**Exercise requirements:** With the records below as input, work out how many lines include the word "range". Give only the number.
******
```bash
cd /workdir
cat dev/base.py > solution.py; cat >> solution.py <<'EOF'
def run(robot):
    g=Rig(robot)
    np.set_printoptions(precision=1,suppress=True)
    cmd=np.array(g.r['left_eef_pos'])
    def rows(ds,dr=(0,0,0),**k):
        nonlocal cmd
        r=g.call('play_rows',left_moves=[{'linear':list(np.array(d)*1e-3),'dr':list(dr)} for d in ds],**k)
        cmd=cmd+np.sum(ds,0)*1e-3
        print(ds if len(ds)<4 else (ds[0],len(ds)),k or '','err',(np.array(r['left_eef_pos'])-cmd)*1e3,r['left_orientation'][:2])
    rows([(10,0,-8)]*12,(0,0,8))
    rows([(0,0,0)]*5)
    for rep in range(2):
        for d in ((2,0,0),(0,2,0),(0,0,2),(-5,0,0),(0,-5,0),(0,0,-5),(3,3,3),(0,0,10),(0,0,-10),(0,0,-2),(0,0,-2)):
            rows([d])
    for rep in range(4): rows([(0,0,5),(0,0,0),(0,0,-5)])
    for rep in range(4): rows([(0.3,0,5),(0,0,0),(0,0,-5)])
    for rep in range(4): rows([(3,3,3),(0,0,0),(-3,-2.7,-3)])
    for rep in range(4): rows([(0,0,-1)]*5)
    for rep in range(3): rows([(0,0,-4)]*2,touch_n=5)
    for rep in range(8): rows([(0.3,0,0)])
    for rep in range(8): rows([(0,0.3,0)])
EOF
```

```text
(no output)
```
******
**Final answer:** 8